Immediate versus deferred delivery of the preterm baby with suspected fetal compromise for improving outcomes
2 December 2013
Findings of the review:
One randomized controlled trial (548 women and 588 babies) of high quality performed in thirteen countries was included. The trial had a wide range of inclusion criteria: the recruited women had different Doppler findings, different obstetric complications and different gestational ages (less than 36 weeks) with fetal compromise. In all cases, the attending clinicians was unsure whether delivery was necessary. There was no difference in intrauterine death and death during the first 28 days of life, composite outcome of death and disability at or after two years, cord pH less than 7.00, Apgar score less than seven at five minutes, and severe neonatal morbidity in immediate versus deferred delivery groups. More babies in the immediate delivery group were ventilated for more than 24 hours and had cerebral palsy at or after two years of age. However, there were no differences in neurodevelopmental impairment at or after two years or death or disability in childhood. More women in the immediate delivery group had caesarean section.
There is insufficient evidence at the present time to recommend immediate instead of deferred delivery of the preterm baby for suspected fetal compromise. Adequately powered high-quality trials are needed on this issue.

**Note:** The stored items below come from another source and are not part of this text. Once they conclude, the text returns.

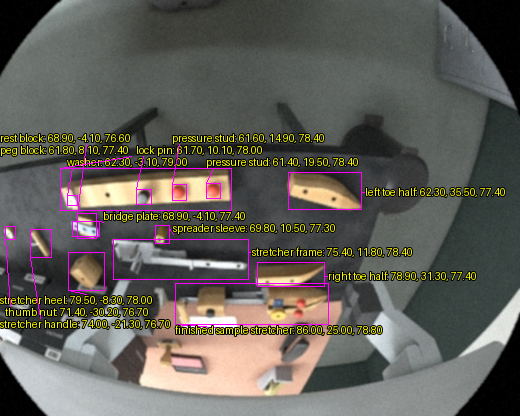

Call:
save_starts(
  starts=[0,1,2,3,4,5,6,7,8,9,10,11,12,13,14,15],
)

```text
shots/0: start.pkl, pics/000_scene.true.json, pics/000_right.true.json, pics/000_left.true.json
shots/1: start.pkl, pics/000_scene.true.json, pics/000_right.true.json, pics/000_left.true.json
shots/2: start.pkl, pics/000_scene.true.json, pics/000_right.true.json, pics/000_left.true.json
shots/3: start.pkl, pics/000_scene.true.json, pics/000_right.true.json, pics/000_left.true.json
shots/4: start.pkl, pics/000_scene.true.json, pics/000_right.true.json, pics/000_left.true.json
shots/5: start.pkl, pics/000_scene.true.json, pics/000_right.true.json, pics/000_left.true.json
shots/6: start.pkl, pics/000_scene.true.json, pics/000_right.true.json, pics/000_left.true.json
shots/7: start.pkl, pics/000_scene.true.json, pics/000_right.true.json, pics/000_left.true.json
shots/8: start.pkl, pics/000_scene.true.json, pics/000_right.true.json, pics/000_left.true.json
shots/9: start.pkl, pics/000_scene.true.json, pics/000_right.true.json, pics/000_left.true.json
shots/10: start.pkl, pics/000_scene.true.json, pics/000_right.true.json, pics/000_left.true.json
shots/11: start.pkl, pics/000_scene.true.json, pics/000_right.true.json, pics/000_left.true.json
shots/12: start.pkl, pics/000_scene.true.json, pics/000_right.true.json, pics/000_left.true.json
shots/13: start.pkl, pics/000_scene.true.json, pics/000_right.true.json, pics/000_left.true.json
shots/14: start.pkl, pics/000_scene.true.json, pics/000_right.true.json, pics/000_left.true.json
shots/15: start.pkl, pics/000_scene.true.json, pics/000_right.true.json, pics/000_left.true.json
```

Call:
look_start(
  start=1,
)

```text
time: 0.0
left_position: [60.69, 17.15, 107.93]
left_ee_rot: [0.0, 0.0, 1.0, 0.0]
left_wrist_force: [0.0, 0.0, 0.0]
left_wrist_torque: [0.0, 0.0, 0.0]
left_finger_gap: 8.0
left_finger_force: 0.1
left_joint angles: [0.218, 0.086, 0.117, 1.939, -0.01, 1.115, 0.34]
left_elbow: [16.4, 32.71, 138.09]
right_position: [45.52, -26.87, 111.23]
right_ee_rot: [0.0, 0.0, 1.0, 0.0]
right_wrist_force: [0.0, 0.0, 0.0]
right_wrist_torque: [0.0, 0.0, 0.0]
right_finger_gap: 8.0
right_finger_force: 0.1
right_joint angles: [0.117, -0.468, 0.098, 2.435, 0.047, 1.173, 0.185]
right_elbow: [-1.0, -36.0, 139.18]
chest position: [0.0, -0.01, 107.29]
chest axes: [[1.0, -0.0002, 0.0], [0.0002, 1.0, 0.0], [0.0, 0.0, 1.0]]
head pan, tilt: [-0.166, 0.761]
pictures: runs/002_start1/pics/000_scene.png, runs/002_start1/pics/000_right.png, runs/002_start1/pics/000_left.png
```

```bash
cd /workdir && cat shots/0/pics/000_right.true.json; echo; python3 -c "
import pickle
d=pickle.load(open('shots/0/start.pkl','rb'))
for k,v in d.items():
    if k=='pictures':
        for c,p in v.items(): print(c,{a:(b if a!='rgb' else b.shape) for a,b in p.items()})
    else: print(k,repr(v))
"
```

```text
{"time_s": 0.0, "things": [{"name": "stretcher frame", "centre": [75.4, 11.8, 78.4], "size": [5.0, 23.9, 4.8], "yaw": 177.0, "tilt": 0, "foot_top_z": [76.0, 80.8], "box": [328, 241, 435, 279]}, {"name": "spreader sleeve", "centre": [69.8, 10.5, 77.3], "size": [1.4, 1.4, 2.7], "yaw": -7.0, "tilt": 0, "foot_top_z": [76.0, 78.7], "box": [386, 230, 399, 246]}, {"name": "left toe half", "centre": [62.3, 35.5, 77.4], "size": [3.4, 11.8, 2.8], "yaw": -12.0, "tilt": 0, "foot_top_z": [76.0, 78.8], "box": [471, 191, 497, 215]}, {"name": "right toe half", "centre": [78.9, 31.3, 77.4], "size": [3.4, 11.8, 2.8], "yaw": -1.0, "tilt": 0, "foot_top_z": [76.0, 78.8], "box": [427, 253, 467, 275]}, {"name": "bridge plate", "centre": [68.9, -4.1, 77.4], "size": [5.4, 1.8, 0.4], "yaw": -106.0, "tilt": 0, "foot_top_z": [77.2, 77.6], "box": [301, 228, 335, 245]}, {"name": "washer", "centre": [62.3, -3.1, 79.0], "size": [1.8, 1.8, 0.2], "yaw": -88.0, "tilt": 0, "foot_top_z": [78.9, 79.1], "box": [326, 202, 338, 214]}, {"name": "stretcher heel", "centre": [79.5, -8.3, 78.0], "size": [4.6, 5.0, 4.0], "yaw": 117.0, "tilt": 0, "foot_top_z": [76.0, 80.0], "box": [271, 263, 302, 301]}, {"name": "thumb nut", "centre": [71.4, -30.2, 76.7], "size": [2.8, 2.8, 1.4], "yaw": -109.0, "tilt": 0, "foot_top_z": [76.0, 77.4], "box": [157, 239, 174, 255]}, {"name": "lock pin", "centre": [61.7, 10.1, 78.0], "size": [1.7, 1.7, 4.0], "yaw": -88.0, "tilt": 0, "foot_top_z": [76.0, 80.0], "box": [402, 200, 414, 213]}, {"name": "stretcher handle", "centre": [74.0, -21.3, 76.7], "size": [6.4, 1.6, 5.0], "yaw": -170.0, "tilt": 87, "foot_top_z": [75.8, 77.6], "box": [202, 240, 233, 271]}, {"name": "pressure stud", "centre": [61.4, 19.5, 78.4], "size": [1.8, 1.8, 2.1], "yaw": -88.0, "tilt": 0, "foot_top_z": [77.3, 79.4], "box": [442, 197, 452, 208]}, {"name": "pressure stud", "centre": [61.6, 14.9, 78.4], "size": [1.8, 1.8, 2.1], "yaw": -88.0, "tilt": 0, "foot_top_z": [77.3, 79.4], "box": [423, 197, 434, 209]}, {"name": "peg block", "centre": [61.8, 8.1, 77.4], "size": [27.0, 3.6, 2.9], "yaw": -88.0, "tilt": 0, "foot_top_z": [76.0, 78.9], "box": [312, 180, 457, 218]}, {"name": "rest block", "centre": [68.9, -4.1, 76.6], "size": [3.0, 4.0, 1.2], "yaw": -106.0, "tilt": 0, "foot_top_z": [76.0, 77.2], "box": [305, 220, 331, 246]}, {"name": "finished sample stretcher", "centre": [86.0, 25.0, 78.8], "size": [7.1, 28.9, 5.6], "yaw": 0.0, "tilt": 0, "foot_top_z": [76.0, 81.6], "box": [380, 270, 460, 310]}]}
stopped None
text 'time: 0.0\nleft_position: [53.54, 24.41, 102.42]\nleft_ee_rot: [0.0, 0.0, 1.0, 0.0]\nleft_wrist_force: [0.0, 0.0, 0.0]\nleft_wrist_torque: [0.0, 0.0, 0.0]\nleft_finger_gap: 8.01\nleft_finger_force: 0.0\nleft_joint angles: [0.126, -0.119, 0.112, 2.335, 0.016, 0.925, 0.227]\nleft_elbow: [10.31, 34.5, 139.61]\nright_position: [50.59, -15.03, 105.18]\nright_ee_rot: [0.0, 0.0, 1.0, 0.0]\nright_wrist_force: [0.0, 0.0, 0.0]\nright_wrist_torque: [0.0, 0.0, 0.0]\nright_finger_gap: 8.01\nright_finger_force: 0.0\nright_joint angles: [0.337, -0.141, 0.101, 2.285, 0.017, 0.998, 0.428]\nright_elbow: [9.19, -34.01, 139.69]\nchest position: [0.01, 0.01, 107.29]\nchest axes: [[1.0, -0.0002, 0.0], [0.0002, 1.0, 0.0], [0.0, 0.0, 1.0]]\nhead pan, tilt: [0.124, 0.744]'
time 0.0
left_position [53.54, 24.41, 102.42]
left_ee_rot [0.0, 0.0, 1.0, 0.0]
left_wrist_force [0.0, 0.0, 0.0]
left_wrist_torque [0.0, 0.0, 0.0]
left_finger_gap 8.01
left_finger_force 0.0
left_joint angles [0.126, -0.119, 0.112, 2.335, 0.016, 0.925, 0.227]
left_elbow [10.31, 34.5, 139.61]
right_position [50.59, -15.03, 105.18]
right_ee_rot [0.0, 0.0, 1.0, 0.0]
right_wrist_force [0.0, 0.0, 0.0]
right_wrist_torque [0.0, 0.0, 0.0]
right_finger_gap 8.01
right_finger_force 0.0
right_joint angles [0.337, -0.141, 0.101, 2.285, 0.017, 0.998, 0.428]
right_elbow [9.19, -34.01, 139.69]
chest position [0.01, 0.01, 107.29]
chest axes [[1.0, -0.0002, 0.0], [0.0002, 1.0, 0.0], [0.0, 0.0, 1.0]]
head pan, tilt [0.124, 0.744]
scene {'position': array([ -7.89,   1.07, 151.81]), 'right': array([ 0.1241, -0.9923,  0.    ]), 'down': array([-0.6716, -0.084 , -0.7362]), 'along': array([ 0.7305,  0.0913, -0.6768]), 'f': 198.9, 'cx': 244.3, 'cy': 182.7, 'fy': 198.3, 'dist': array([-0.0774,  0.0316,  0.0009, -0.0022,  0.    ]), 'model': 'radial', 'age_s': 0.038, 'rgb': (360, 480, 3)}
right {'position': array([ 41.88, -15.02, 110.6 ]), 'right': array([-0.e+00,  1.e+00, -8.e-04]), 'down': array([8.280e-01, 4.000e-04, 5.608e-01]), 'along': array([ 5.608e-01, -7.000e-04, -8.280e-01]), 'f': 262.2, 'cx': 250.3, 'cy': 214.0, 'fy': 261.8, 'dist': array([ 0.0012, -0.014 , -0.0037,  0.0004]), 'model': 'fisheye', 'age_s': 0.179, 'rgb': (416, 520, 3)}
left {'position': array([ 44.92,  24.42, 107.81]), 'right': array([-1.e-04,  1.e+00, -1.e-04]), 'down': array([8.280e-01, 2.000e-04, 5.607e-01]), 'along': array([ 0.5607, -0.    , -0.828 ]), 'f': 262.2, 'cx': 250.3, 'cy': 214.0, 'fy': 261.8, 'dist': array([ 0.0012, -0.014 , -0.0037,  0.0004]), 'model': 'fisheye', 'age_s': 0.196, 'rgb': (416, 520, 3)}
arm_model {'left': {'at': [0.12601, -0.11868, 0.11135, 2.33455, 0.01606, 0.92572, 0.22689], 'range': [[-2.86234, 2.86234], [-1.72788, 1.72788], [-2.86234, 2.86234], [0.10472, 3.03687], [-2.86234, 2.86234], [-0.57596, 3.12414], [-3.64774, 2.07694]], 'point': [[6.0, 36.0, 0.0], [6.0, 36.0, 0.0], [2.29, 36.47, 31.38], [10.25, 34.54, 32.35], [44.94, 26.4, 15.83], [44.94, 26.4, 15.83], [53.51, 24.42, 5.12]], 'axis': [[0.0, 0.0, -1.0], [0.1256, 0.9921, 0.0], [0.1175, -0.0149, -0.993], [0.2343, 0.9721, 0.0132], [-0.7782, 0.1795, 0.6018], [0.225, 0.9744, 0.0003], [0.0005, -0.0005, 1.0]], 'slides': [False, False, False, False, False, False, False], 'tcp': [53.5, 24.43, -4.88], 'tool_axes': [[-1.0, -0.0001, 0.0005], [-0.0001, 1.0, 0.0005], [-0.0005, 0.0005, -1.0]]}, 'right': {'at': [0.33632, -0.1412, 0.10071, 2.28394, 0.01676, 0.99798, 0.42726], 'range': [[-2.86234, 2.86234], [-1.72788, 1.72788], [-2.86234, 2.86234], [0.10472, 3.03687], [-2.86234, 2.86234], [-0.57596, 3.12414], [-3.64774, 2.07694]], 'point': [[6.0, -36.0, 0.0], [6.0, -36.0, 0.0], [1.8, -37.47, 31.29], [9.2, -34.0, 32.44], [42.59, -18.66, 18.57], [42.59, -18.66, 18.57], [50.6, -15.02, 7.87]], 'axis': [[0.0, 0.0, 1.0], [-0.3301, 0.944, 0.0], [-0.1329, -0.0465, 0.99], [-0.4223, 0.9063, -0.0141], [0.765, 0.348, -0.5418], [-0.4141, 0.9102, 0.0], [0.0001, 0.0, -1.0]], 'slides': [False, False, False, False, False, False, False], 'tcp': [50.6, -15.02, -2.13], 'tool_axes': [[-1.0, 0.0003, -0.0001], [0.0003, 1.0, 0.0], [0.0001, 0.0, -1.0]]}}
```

Implementation: There is insufficient evidence at the present time to recommend immediate instead of deferred delivery of the preterm baby for suspected fetal compromise. Adequately powered high-quality trials are needed on this issue.
Citation: Stock SJ, Bricker L, Norman JE. Immediate versus deferred deli very of the preterm baby with suspected fetal compromise for improving outcomes. Cochrane Database of Systematic Reviews 2012, Issue 7. Art. No.: CD008968. DOI: 10.1002/14651858.CD008968.pub2
Immediate delivery of the preterm fetus with suspected compromise may decrease the risk of damage due to intrauterine hypoxia. However, it may also increase the risks of prematurity.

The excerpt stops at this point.